A winter getaway to Joshua Tree National Park occasioned a side trip to the Salton Sea.

OK, to clarify, my friend and I did fly in and out of Las Vegas, and did spend an afternoon in Palm Springs. But the focus was Joshua Tree: hiking, seeing the amazing rock formations, the Joshua trees and other desert vegetation, the history and geology, and the amazing scenery on the drive between Las Vegas and the Park.

But, the one cloudy, rainy day—Feb 26, the day a blizzard shut down Los Angeles—we decided to do that trip to the Salton Sea; hiking wouldn’t be much fun under cloudy skies and sprinkles. (A blizzard in L.A. meant a few sprinkles in the desert.)

Now the Salton Sea is a story of accidents, change, adjustment and even rejuvenation.

This 889-sq-km lake—four times the size of Harrison Lake—is itself a man-made accident. It formed in 1905 when an irrigation dike under construction was breached, and water overflowed into the Imperial Valley basin. Above normal rainfall kept the breach flowing for two years and, at 200 ft below sea level, it wasn’t about to be drained.

It kind of makes the November 2022 flood that almost re-created Sumas Lake in the Fraser Valley look like a small drop in the planetary bucket. But I digress . . .

With California’s largest lake (yup, almost twice the size of Lake Tahoe) not about to go away, desert sand surrounding its perimeter (think unending sandy beaches), and a massive population base within three hours’ drive, it soon became vacationland central.

As the lake gradually got saltier (hey, that’s what happens when there’s inflow but no outflow, only evaporation, to a body of water), and with it’s low elevation, it became the perfect place for speedboat racing; a 1951 regatta apparently produced 29 world speedboat records.*

Resorts were developed, and the largest marina in Southern California was built on it’s shore. It became the playground of Hollywood’s rich and famous. In the 1950’s, the State stocked the lake with a variety of fish, to attract sport fishers and broaden its appeal to the public.

Eventually, the Salton Sea attracted more tourists than even Yellowstone National Park.

Subdivisions were developed along its shores and land speculation followed.

But the sea became saltier. And the irrigated, fertilizer-fueled agriculture surrounding its shores yielded mineral rich outflow into the lake. The lake started deteriorating into a putrid stew.

The sub-divisions were abandoned. The fish died. Then, in 1976 and 1977, massive tropical storms destroyed marinas and resorts. With the lake’s deterioration, they weren’t worth rebuilding.

The sea is no longer suitable for swimming or water-skiing. It stinks. It’s been virtually abandoned. Images of dereliction abound.

Not many are doing the kind of tourism we were: seeing the stark landscape, the dereliction, and the remnants of what once was, on a day too gloomy to enjoy a National Park.

But the sea is not dead. The shallow mineral-rich water, unfit for both humans and fish, has turned a portion of the lake into a biodiverse wetland for bird habitat, a welcome reversal of the loss of such habitat elsewhere.

It now draws about 25,000 tourists a year, mostly birders, but is a boon to waterfowl.

It’s a story of accident, of change, reinvention, rejuvenation, triggered by unpredicted random forces.

Studies show that the lake has had several previous such incarnations throughout its geologic history.
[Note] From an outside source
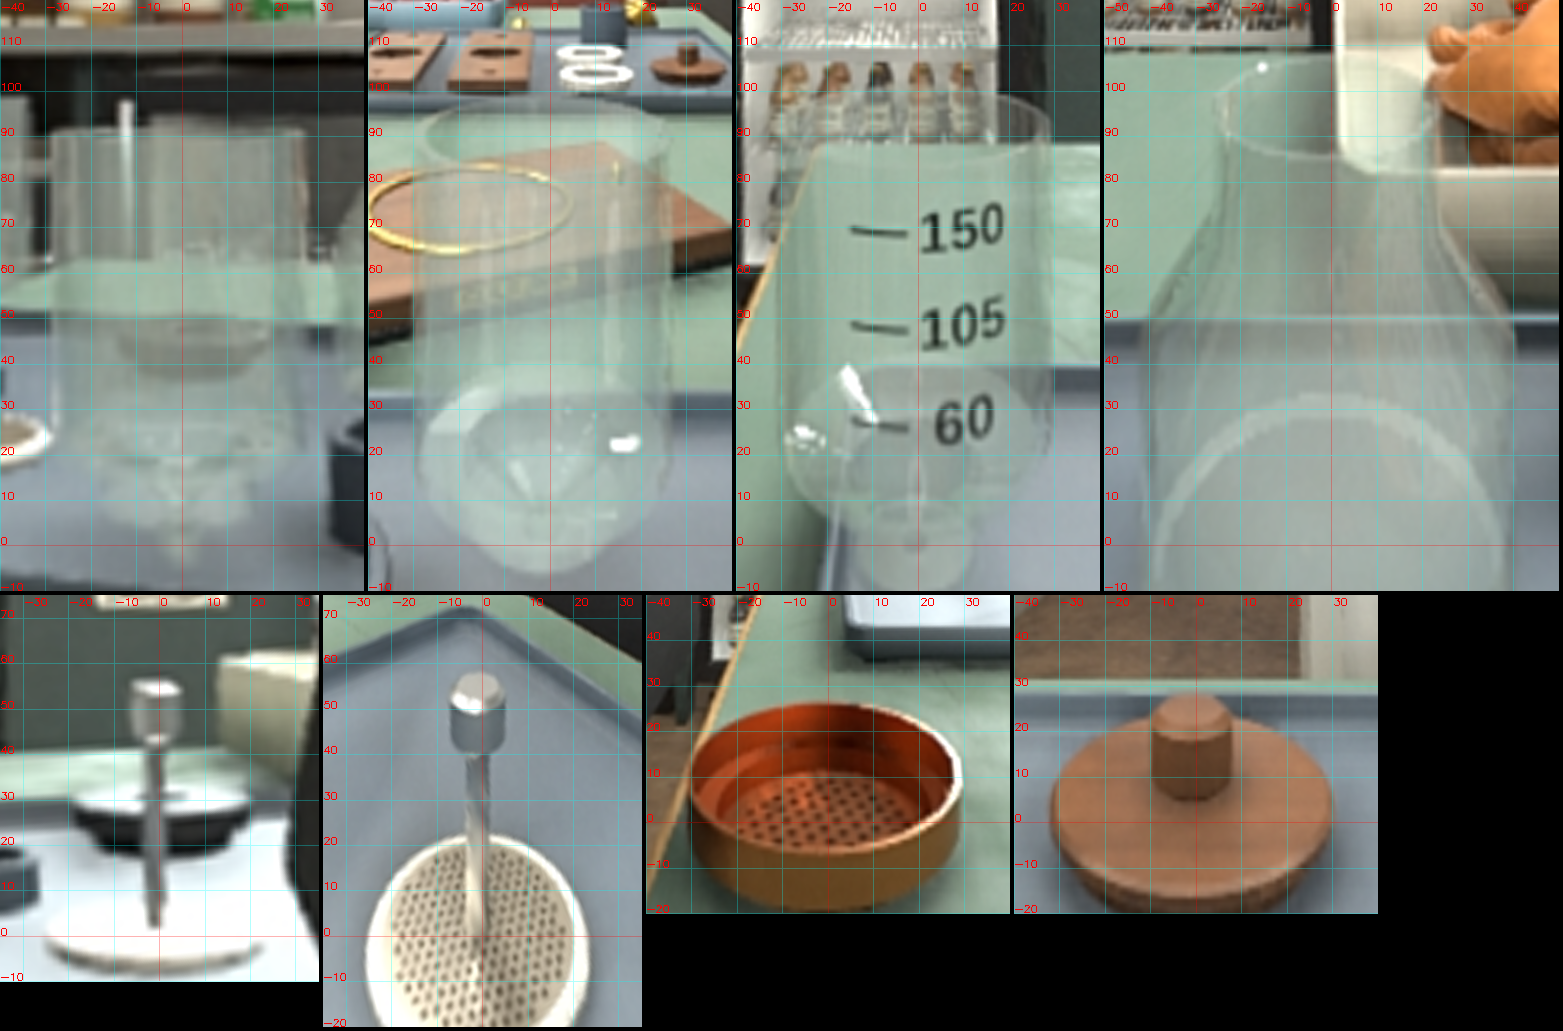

It’s perhaps a lesson for us. When things go wrong, we need to pivot and change, and make something out of new realities. Most of the time, those new realities come unexpectedly.

Ironically, I’m currently reading the book The Black Swan, by Nassim Nicholas Taleb, who has spent his life studying the impact of the highly improbable.

It’s not the predictable events, he says, that shape, and change the world; it’s the highly improbable, the outliers. Things like a 1987 stock market crash that had no underlying cause. Things like planes deliberately flying into New York’s twin towers.

Could the Covid pandemic be such an event? Could Russia’s invasion of Ukraine be such an event? We will probably know for certain only in retrospect. But both have already changed our economic and social landscape.

But who can wait for retrospect? We need to pivot and make adjustments in the moment.

Those who do will succeed. Those who await a return to a previous time that may not come, likely won’t.

At least, that’s how I see it . . .

 

*the salinity made the boats more buoyant and the low elevation, with it’s higher barometric pressure, added to the ideal conditions for speed.